Maven's `dependencyManagement` in the root POM is replaced by:

1. **Version catalog** (`gradle/libs.versions.toml`): Defines all
dependency coordinates
   and version numbers in one file. Modules reference dependencies as
`libs.netty.buffer`
   instead of hardcoded group:artifact:version strings.

2. **Enforced platform** (`pulsar-dependencies`): A `java-platform`
module that creates
   version constraints from the catalog. Applied to all subprojects via
   `implementation(enforcedPlatform(project(":pulsar-dependencies")))`.
This ensures
   transitive dependencies are pinned to the same versions Maven would resolve.

### Shaded JAR Configuration

The Shadow plugin replaces Maven Shade. Key differences handled:

- **AsyncHttpClient properties**: Maven uses Ant `<replace>` to fix
property name prefixes
  in `ahc-default.properties`. Gradle uses `filesMatching { filter { } }`.
- **Dependency include/exclude**: Shadow's `dependencies {
include/exclude }` DSL replaces
  Maven Shade's `<includes>/<excludes>`.
- **Relocation**: Shadow's `relocate()` is functionally identical to
Maven Shade's.

### NAR Packaging

A custom NAR Gradle plugin (`io.github.merlimat.nar`) handles
connector packaging.
Global exclusions for platform modules (provided by
`java-instance.jar` at runtime)
are configured in the root `build.gradle.kts`.
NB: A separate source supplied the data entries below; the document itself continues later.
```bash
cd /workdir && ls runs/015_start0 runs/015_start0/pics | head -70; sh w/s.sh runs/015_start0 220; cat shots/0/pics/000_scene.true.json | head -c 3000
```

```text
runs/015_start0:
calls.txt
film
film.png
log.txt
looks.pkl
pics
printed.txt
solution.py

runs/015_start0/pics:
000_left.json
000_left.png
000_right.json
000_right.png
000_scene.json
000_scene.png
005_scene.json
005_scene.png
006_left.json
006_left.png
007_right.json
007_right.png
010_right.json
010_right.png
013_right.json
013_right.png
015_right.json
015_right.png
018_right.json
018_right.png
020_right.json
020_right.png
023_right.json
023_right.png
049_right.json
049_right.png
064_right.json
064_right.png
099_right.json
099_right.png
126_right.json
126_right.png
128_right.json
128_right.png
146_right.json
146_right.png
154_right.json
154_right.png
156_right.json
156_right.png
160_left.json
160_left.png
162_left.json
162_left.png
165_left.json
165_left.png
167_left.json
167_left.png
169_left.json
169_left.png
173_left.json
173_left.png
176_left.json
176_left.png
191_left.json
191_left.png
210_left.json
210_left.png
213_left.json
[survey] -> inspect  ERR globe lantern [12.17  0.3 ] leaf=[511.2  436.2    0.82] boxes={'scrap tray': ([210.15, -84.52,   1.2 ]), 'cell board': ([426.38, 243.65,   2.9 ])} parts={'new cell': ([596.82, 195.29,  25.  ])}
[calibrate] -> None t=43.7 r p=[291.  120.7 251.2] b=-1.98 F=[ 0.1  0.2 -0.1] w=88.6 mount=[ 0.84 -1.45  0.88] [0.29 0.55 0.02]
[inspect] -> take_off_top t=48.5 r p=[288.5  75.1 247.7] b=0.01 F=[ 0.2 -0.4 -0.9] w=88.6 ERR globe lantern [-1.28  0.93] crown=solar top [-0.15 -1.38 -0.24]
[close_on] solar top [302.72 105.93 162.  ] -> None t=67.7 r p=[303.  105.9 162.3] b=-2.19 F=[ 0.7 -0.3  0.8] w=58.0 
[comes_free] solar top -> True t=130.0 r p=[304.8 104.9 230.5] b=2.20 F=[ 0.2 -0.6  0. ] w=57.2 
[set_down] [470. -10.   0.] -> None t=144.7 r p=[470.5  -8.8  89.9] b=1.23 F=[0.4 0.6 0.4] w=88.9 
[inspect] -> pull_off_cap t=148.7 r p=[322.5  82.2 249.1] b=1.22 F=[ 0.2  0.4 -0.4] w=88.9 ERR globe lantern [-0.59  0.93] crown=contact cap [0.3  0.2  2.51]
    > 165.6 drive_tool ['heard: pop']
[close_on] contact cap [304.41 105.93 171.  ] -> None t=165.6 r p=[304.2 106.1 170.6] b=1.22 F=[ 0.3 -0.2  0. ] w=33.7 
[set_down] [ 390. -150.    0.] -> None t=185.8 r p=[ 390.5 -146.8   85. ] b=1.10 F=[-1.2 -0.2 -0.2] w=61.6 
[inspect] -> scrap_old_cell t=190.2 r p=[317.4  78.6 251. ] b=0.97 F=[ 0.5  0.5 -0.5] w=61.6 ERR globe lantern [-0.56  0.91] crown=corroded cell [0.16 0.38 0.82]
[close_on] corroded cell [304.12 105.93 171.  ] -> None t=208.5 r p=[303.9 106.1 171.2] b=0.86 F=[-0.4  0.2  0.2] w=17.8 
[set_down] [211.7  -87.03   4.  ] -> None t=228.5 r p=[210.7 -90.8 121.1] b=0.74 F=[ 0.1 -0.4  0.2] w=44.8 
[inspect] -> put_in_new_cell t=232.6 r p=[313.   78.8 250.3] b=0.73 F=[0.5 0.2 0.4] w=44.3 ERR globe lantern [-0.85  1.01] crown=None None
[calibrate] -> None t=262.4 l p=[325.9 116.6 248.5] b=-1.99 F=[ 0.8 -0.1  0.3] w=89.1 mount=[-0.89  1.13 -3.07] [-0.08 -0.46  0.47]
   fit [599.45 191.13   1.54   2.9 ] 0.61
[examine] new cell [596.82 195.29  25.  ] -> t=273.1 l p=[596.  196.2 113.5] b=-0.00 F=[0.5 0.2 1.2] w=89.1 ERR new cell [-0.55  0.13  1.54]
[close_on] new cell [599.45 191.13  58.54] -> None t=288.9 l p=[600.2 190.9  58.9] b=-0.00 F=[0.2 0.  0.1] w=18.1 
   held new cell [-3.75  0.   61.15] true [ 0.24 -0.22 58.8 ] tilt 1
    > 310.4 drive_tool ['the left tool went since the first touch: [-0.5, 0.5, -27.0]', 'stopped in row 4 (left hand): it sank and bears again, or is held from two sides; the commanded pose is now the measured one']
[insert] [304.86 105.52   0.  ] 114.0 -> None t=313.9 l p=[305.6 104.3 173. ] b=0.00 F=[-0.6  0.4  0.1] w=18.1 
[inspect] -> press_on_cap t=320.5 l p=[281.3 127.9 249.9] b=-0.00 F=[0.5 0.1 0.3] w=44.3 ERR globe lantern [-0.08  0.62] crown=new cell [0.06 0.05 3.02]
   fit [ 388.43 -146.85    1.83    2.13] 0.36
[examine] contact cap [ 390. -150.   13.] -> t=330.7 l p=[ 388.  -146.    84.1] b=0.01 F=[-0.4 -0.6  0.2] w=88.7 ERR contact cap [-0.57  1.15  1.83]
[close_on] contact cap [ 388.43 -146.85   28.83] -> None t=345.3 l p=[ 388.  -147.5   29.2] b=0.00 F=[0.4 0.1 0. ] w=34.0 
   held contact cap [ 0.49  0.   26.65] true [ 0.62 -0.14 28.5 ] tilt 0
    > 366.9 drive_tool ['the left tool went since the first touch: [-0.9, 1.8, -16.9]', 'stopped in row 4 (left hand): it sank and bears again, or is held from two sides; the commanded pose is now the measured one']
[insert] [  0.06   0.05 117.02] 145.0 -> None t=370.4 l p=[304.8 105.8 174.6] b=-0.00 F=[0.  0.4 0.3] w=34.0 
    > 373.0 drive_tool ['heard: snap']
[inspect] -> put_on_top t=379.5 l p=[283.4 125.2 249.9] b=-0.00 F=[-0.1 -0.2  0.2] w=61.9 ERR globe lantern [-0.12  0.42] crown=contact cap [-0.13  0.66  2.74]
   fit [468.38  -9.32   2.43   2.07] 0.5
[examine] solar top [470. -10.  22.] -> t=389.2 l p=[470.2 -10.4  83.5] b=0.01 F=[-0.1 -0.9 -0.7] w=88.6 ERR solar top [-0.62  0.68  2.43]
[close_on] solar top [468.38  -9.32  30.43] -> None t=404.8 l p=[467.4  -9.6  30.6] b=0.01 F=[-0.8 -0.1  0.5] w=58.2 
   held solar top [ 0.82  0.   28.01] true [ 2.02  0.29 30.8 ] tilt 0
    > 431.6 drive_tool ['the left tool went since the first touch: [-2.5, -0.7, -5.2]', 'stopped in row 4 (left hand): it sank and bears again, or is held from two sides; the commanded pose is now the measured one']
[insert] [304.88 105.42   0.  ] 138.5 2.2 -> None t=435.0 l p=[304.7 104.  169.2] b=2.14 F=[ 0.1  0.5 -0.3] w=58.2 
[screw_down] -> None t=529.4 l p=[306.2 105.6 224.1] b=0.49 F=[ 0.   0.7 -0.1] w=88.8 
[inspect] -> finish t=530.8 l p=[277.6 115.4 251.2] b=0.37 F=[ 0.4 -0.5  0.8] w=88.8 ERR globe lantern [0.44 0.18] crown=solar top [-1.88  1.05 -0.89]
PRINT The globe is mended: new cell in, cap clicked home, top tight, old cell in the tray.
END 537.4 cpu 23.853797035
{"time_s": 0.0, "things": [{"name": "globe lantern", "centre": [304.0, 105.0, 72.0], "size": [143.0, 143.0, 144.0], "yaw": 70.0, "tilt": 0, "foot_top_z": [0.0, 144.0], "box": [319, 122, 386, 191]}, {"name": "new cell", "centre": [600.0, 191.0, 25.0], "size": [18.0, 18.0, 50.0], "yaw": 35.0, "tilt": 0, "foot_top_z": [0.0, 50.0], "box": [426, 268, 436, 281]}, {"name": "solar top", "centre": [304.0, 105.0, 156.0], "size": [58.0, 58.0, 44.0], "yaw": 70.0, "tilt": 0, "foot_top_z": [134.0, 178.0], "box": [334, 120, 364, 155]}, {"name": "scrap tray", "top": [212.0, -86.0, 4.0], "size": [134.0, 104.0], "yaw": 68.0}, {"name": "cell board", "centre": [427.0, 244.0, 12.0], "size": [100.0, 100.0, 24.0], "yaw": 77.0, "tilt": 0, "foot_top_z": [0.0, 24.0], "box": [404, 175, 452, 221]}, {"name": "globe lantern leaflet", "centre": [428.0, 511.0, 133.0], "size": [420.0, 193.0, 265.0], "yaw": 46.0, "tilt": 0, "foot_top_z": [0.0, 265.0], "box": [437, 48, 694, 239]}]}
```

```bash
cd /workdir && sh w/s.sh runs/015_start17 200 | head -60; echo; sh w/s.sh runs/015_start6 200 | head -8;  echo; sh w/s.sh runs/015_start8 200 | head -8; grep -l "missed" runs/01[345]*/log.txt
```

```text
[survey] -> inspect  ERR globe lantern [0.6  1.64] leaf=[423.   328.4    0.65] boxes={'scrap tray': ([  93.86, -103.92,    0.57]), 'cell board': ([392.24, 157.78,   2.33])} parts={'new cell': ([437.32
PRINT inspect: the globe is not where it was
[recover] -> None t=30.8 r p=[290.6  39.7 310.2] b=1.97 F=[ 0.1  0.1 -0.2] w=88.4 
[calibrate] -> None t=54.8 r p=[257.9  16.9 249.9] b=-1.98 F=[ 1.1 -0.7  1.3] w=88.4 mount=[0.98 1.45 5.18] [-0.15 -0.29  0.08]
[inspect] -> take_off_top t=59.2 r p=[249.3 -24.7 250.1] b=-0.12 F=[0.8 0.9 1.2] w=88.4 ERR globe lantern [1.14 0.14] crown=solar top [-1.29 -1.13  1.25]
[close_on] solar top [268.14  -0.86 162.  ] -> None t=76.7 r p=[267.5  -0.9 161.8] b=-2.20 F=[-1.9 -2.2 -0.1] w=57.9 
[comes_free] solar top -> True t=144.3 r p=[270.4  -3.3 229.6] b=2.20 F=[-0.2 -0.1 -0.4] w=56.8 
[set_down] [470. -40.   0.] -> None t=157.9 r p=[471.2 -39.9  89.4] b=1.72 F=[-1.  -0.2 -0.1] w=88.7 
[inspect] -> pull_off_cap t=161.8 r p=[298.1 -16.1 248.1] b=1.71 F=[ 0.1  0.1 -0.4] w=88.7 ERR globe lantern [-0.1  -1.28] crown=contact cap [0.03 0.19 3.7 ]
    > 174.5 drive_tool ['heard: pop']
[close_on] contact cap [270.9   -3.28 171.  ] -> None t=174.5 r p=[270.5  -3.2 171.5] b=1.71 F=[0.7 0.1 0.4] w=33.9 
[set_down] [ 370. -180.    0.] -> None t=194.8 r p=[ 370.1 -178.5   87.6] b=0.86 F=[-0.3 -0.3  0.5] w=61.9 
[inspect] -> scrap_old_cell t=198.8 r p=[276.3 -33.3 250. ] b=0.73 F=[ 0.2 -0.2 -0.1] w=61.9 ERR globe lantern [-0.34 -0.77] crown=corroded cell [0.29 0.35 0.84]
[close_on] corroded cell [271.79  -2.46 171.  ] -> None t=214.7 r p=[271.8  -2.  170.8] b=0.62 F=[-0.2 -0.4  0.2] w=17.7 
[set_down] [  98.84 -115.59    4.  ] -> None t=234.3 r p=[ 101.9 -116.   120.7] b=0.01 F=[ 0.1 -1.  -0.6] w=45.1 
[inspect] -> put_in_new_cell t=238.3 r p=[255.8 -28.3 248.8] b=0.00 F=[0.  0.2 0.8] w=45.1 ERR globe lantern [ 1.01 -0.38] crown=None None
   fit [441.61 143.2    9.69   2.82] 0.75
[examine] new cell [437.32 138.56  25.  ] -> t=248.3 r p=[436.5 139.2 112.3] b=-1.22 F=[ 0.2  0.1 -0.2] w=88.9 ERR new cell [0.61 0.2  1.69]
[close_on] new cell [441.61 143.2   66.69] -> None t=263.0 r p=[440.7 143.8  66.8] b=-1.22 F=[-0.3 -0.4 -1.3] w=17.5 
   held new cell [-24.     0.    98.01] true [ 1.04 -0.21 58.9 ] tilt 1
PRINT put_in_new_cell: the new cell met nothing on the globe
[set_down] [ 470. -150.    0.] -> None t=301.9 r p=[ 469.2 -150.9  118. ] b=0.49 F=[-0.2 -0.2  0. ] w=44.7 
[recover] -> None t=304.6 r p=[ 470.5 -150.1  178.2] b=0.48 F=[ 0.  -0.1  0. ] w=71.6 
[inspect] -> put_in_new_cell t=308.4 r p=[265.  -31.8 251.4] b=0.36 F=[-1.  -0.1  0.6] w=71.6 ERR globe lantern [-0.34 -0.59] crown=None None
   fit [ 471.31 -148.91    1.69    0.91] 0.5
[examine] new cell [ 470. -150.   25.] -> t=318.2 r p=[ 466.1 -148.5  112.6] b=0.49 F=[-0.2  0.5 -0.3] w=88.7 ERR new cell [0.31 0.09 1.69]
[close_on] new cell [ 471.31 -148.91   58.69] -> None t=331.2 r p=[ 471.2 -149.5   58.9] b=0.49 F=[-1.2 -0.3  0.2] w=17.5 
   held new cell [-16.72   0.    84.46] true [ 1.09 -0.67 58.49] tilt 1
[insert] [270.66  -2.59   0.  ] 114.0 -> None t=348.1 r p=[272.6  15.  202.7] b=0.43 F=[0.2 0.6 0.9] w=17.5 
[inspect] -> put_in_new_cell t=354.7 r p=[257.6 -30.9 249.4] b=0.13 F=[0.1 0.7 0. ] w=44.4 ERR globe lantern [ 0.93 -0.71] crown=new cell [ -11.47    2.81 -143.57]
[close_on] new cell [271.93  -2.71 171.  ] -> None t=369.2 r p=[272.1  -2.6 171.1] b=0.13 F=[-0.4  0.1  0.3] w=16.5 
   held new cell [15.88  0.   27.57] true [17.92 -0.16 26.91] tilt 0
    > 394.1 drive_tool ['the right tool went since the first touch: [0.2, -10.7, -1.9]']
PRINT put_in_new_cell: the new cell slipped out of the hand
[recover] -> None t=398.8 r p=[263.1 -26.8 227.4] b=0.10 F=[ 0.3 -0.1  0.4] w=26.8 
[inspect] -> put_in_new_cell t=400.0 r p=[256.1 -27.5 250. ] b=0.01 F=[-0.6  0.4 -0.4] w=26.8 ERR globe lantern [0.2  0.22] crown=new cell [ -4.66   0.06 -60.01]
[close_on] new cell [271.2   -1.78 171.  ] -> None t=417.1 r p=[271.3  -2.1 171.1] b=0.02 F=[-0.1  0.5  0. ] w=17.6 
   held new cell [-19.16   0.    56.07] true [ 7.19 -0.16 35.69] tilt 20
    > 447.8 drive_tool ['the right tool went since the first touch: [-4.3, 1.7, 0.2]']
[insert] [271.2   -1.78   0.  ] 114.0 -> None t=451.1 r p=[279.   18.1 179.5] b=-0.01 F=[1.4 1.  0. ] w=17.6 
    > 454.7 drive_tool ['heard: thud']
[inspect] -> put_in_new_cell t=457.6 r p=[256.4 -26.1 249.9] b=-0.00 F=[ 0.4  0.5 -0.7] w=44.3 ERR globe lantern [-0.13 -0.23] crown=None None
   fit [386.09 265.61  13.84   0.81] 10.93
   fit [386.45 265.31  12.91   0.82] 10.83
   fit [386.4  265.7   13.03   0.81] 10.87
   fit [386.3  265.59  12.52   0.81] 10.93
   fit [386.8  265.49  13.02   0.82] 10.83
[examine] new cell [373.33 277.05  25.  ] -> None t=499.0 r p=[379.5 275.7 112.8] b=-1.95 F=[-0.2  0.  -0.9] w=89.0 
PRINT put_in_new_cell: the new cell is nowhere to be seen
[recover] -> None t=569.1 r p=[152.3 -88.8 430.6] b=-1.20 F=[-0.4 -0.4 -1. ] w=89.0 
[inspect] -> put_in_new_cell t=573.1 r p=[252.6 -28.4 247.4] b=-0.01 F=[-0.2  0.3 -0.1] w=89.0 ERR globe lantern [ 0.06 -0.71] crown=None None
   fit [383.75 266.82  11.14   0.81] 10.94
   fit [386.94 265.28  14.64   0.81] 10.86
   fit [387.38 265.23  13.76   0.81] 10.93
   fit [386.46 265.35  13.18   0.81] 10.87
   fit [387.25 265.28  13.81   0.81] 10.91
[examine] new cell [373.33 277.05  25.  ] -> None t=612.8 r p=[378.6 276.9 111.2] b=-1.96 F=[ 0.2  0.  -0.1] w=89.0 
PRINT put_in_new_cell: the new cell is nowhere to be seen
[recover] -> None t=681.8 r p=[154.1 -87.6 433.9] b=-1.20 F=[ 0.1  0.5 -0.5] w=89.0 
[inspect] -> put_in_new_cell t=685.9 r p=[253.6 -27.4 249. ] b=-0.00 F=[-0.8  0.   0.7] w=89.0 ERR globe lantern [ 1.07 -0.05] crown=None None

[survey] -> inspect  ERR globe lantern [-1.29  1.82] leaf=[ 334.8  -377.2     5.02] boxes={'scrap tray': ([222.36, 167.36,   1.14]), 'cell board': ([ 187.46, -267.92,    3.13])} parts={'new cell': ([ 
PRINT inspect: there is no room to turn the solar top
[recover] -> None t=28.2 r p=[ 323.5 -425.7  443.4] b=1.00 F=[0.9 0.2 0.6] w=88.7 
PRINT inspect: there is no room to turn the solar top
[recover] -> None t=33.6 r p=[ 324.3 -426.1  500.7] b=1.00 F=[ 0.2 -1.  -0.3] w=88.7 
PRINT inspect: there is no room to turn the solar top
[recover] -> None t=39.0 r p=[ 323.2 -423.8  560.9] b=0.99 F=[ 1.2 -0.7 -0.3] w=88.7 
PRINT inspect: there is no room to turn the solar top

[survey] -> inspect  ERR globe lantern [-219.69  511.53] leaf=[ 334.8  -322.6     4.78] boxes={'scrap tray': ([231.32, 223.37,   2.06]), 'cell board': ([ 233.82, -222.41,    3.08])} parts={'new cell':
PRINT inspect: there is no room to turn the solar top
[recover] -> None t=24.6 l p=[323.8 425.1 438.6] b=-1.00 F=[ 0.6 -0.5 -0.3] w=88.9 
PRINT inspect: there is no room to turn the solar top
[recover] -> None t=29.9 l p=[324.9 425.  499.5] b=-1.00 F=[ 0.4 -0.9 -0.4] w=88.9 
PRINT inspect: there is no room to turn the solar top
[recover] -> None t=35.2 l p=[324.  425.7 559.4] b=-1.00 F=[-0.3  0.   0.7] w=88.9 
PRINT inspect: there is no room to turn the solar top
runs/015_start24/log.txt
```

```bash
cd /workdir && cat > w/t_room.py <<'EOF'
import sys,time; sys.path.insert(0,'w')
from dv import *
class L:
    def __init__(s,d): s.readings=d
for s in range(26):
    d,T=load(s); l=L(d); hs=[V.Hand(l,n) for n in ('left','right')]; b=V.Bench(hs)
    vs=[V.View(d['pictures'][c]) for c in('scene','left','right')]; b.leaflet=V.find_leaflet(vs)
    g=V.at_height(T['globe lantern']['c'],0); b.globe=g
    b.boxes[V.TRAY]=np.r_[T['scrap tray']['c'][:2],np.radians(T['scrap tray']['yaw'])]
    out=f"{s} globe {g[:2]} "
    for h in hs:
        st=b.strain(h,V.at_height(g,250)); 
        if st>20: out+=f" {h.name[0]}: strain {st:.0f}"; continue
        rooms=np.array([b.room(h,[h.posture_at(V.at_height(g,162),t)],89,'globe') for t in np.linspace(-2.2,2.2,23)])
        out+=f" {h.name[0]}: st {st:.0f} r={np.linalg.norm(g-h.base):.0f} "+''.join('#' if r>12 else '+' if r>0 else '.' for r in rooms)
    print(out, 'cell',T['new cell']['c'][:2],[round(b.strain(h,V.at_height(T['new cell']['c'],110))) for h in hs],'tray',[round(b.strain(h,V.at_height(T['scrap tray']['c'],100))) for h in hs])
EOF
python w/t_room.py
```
### Module-Specific Overrides

Some modules require version overrides that differ from the enforced platform:

- **`kinesis-kpl-shaded`**: Forces `protobuf-java:4.29.0` (KPL
requires protobuf 4.x,
  while Pulsar uses 3.x). The protobuf is relocated so no runtime conflict.
- **`jclouds-shaded`**: Forces Guice 7.0.0, `jakarta.annotation-api:3.0.0`,
  `jakarta.ws.rs-api:3.1.0`, `jakarta.inject-api:2.0.1` (jclouds 2.6.0 requires
  Jakarta EE 10+ APIs). All are bundled in the shadow JAR.

## Public-facing Changes

### Configuration

No new broker/client configuration options. The build system change is
transparent to users.

### CLI

- `mvn` commands replaced by `./gradlew` commands in documentation and scripts
- `src/set-project-version.sh` updated to modify `gradle/libs.versions.toml`

### Binary Artifacts

Artifacts are functionally identical. Minor differences:
- Some shaded JARs may have slightly different class counts due to
Shadow vs Shade plugin
  differences in handling `package-info.class` files (no runtime impact)

# Security Considerations

No security implications. The build system change does not affect
Pulsar's runtime
security model, authentication, or authorization.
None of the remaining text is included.